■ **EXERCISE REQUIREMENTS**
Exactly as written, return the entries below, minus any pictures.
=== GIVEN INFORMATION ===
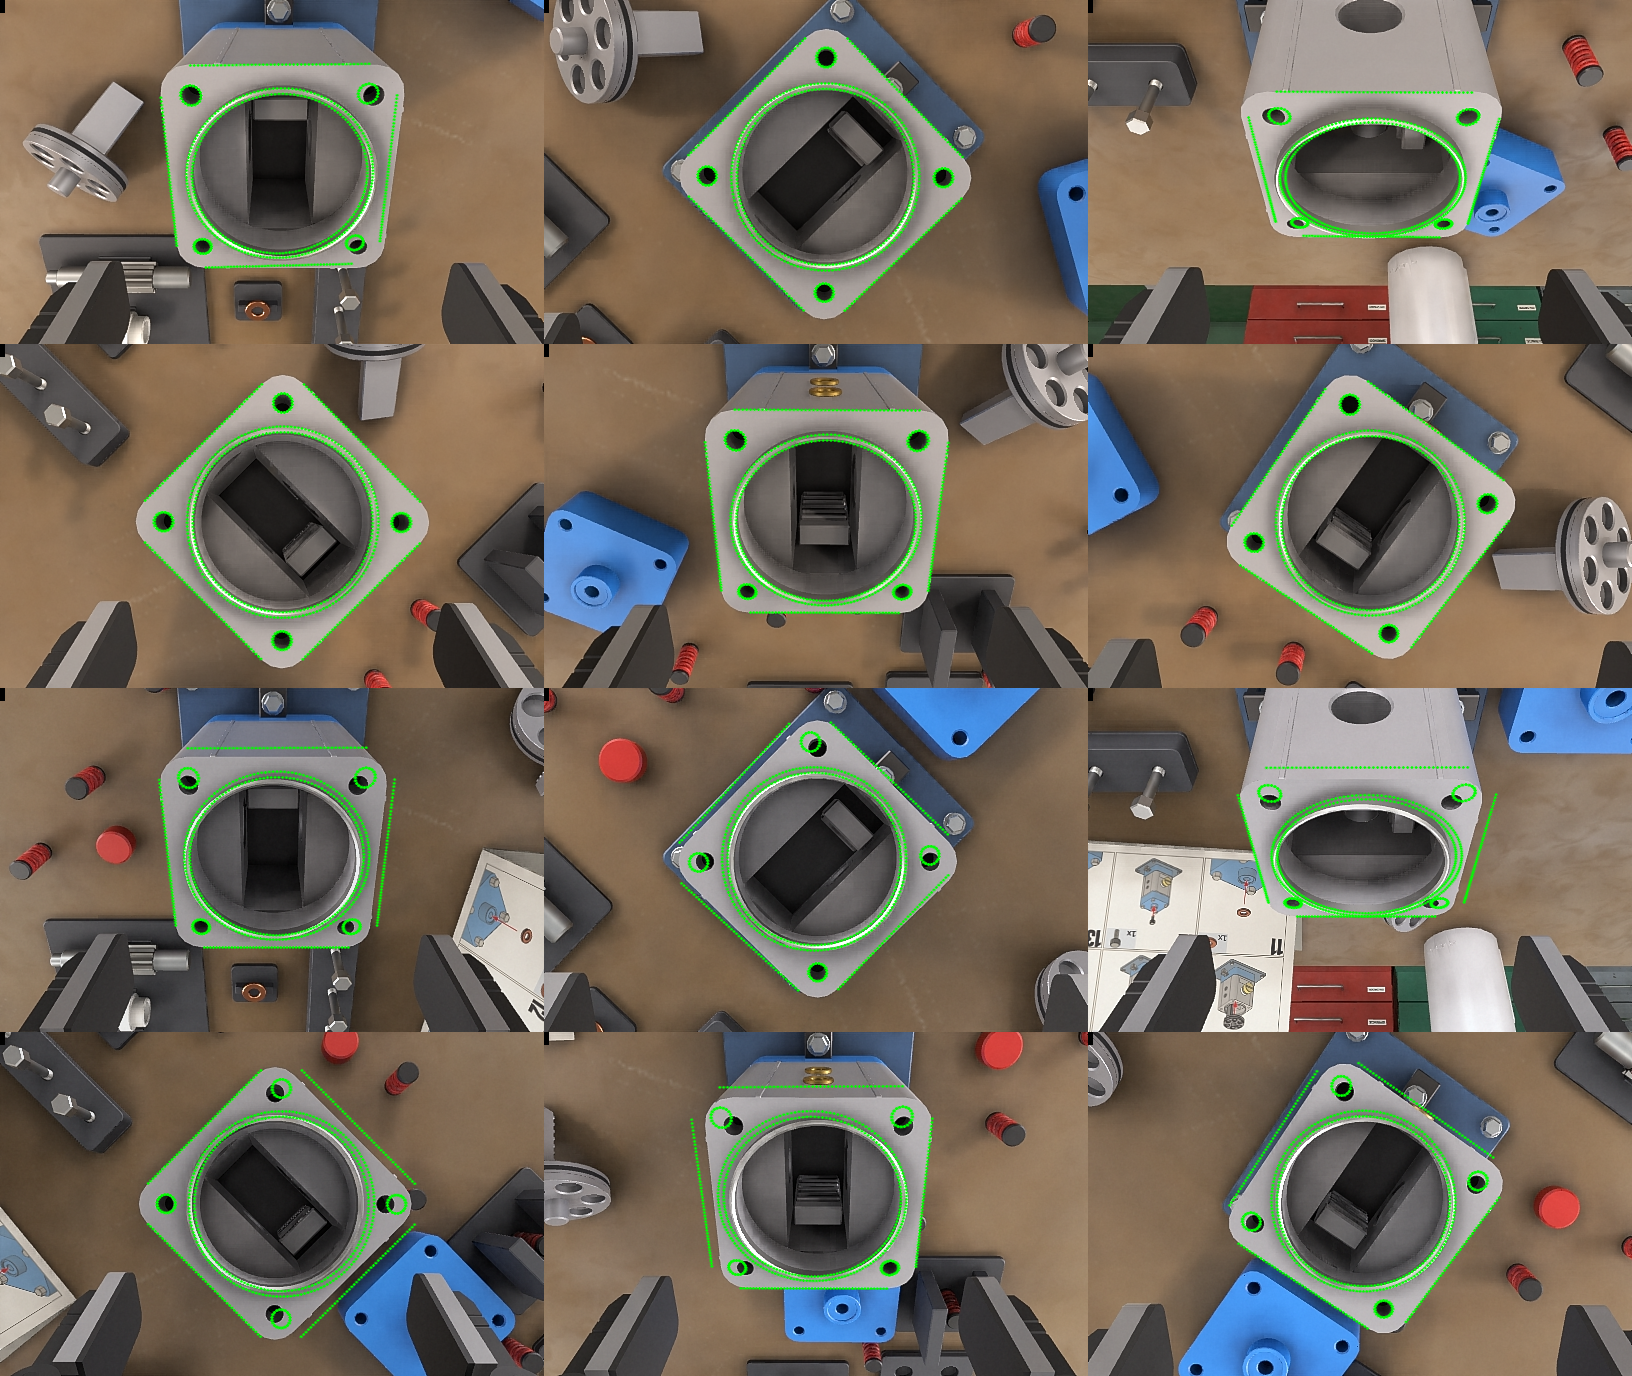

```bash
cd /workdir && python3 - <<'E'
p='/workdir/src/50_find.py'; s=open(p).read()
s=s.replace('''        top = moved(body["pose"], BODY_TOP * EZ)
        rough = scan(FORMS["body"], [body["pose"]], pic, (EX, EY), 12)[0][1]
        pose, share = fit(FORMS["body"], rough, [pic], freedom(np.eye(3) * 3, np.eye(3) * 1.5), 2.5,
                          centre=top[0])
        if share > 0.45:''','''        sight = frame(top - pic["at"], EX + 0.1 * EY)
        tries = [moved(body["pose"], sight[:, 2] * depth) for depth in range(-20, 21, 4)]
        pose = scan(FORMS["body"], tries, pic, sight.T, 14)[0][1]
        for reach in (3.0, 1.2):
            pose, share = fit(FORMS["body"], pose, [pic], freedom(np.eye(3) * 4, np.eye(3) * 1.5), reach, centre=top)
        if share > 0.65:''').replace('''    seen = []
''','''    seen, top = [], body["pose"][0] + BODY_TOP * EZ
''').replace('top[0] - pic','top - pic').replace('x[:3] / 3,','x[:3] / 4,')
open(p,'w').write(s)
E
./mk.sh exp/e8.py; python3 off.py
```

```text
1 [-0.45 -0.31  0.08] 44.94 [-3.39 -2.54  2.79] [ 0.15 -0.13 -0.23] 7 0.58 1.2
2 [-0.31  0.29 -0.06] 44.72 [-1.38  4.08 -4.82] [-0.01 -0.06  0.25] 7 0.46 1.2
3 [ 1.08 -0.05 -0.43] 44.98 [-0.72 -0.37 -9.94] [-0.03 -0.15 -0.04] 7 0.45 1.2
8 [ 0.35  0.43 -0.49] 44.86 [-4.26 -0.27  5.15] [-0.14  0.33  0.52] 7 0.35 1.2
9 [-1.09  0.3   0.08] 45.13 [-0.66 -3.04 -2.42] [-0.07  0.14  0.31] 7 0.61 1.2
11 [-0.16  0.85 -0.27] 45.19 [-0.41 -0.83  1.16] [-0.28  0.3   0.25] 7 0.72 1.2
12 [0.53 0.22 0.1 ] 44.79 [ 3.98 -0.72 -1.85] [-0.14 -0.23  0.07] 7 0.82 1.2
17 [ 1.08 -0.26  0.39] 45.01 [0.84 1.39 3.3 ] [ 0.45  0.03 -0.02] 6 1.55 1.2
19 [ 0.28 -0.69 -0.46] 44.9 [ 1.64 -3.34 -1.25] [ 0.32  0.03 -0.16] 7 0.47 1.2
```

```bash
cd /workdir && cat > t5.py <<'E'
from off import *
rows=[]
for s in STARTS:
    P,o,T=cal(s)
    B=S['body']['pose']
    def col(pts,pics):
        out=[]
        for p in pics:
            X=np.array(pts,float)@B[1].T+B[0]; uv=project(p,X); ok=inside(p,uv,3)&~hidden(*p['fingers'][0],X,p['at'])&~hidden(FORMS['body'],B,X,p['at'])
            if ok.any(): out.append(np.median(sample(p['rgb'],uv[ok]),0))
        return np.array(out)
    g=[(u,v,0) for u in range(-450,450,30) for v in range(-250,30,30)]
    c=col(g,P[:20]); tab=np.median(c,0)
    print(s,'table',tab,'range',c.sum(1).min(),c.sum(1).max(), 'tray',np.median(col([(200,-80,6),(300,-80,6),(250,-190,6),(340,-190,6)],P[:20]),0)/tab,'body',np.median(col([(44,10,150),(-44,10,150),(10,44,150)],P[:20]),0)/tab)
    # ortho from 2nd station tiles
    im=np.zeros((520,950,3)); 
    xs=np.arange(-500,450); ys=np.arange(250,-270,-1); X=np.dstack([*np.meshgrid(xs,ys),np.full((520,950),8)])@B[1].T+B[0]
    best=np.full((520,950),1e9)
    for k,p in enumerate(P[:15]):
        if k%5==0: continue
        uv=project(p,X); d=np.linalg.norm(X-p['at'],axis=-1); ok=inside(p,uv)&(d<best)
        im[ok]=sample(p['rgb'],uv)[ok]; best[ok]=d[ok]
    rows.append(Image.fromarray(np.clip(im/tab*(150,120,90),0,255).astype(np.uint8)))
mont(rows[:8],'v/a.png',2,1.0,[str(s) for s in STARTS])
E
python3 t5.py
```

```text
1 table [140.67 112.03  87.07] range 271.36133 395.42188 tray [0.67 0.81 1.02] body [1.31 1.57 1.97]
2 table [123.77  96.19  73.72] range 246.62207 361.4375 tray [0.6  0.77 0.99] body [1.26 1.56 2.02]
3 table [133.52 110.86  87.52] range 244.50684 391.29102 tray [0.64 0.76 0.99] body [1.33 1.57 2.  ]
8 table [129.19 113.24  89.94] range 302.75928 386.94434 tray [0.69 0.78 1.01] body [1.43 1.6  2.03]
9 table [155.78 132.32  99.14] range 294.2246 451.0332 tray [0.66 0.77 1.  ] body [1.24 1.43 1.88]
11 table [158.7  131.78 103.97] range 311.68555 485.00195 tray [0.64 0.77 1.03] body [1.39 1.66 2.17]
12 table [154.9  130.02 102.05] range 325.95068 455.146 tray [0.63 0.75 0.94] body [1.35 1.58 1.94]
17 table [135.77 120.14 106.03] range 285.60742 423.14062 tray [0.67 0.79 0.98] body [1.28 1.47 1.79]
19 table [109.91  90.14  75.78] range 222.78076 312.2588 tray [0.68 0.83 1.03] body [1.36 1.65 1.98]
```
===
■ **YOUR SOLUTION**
```bash
cd /workdir && python3 - <<'E'
p='/workdir/src/50_find.py'; s=open(p).read()
s=s.replace('''        top = moved(body["pose"], BODY_TOP * EZ)
        rough = scan(FORMS["body"], [body["pose"]], pic, (EX, EY), 12)[0][1]
        pose, share = fit(FORMS["body"], rough, [pic], freedom(np.eye(3) * 3, np.eye(3) * 1.5), 2.5,
                          centre=top[0])
        if share > 0.45:''','''        sight = frame(top - pic["at"], EX + 0.1 * EY)
        tries = [moved(body["pose"], sight[:, 2] * depth) for depth in range(-20, 21, 4)]
        pose = scan(FORMS["body"], tries, pic, sight.T, 14)[0][1]
        for reach in (3.0, 1.2):
            pose, share = fit(FORMS["body"], pose, [pic], freedom(np.eye(3) * 4, np.eye(3) * 1.5), reach, centre=top)
        if share > 0.65:''').replace('''    seen = []
''','''    seen, top = [], body["pose"][0] + BODY_TOP * EZ
''').replace('top[0] - pic','top - pic').replace('x[:3] / 3,','x[:3] / 4,')
open(p,'w').write(s)
E
./mk.sh exp/e8.py; python3 off.py
```

```text
1 [-0.45 -0.31  0.08] 44.94 [-3.39 -2.54  2.79] [ 0.15 -0.13 -0.23] 7 0.58 1.2
2 [-0.31  0.29 -0.06] 44.72 [-1.38  4.08 -4.82] [-0.01 -0.06  0.25] 7 0.46 1.2
3 [ 1.08 -0.05 -0.43] 44.98 [-0.72 -0.37 -9.94] [-0.03 -0.15 -0.04] 7 0.45 1.2
8 [ 0.35  0.43 -0.49] 44.86 [-4.26 -0.27  5.15] [-0.14  0.33  0.52] 7 0.35 1.2
9 [-1.09  0.3   0.08] 45.13 [-0.66 -3.04 -2.42] [-0.07  0.14  0.31] 7 0.61 1.2
11 [-0.16  0.85 -0.27] 45.19 [-0.41 -0.83  1.16] [-0.28  0.3   0.25] 7 0.72 1.2
12 [0.53 0.22 0.1 ] 44.79 [ 3.98 -0.72 -1.85] [-0.14 -0.23  0.07] 7 0.82 1.2
17 [ 1.08 -0.26  0.39] 45.01 [0.84 1.39 3.3 ] [ 0.45  0.03 -0.02] 6 1.55 1.2
19 [ 0.28 -0.69 -0.46] 44.9 [ 1.64 -3.34 -1.25] [ 0.32  0.03 -0.16] 7 0.47 1.2
```

```bash
cd /workdir && cat > t5.py <<'E'
from off import *
rows=[]
for s in STARTS:
    P,o,T=cal(s)
    B=S['body']['pose']
    def col(pts,pics):
        out=[]
        for p in pics:
            X=np.array(pts,float)@B[1].T+B[0]; uv=project(p,X); ok=inside(p,uv,3)&~hidden(*p['fingers'][0],X,p['at'])&~hidden(FORMS['body'],B,X,p['at'])
            if ok.any(): out.append(np.median(sample(p['rgb'],uv[ok]),0))
        return np.array(out)
    g=[(u,v,0) for u in range(-450,450,30) for v in range(-250,30,30)]
    c=col(g,P[:20]); tab=np.median(c,0)
    print(s,'table',tab,'range',c.sum(1).min(),c.sum(1).max(), 'tray',np.median(col([(200,-80,6),(300,-80,6),(250,-190,6),(340,-190,6)],P[:20]),0)/tab,'body',np.median(col([(44,10,150),(-44,10,150),(10,44,150)],P[:20]),0)/tab)
    # ortho from 2nd station tiles
    im=np.zeros((520,950,3)); 
    xs=np.arange(-500,450); ys=np.arange(250,-270,-1); X=np.dstack([*np.meshgrid(xs,ys),np.full((520,950),8)])@B[1].T+B[0]
    best=np.full((520,950),1e9)
    for k,p in enumerate(P[:15]):
        if k%5==0: continue
        uv=project(p,X); d=np.linalg.norm(X-p['at'],axis=-1); ok=inside(p,uv)&(d<best)
        im[ok]=sample(p['rgb'],uv)[ok]; best[ok]=d[ok]
    rows.append(Image.fromarray(np.clip(im/tab*(150,120,90),0,255).astype(np.uint8)))
mont(rows[:8],'v/a.png',2,1.0,[str(s) for s in STARTS])
E
python3 t5.py
```

```text
1 table [140.67 112.03  87.07] range 271.36133 395.42188 tray [0.67 0.81 1.02] body [1.31 1.57 1.97]
2 table [123.77  96.19  73.72] range 246.62207 361.4375 tray [0.6  0.77 0.99] body [1.26 1.56 2.02]
3 table [133.52 110.86  87.52] range 244.50684 391.29102 tray [0.64 0.76 0.99] body [1.33 1.57 2.  ]
8 table [129.19 113.24  89.94] range 302.75928 386.94434 tray [0.69 0.78 1.01] body [1.43 1.6  2.03]
9 table [155.78 132.32  99.14] range 294.2246 451.0332 tray [0.66 0.77 1.  ] body [1.24 1.43 1.88]
11 table [158.7  131.78 103.97] range 311.68555 485.00195 tray [0.64 0.77 1.03] body [1.39 1.66 2.17]
12 table [154.9  130.02 102.05] range 325.95068 455.146 tray [0.63 0.75 0.94] body [1.35 1.58 1.94]
17 table [135.77 120.14 106.03] range 285.60742 423.14062 tray [0.67 0.79 0.98] body [1.28 1.47 1.79]
19 table [109.91  90.14  75.78] range 222.78076 312.2588 tray [0.68 0.83 1.03] body [1.36 1.65 1.98]
```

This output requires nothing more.